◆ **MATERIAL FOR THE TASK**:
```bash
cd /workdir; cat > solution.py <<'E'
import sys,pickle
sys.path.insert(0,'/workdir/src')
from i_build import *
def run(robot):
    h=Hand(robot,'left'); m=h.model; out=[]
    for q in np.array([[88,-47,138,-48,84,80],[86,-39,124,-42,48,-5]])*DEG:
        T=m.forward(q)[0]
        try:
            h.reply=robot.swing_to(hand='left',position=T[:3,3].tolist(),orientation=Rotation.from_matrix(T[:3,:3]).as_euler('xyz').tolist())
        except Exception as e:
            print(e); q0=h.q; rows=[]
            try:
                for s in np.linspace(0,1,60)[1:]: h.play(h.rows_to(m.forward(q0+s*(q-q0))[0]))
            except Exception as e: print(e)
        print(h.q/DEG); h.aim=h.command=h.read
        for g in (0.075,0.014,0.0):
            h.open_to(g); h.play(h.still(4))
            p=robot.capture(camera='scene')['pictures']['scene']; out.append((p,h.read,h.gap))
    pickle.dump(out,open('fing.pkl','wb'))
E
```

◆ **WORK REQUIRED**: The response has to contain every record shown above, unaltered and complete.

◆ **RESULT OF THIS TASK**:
```bash
cd /workdir; cat > solution.py <<'E'
import sys,pickle
sys.path.insert(0,'/workdir/src')
from i_build import *
def run(robot):
    h=Hand(robot,'left'); m=h.model; out=[]
    for q in np.array([[88,-47,138,-48,84,80],[86,-39,124,-42,48,-5]])*DEG:
        T=m.forward(q)[0]
        try:
            h.reply=robot.swing_to(hand='left',position=T[:3,3].tolist(),orientation=Rotation.from_matrix(T[:3,:3]).as_euler('xyz').tolist())
        except Exception as e:
            print(e); q0=h.q; rows=[]
            try:
                for s in np.linspace(0,1,60)[1:]: h.play(h.rows_to(m.forward(q0+s*(q-q0))[0]))
            except Exception as e: print(e)
        print(h.q/DEG); h.aim=h.command=h.read
        for g in (0.075,0.014,0.0):
            h.open_to(g); h.play(h.still(4))
            p=robot.capture(camera='scene')['pictures']['scene']; out.append((p,h.read,h.gap))
    pickle.dump(out,open('fing.pkl','wb'))
E
```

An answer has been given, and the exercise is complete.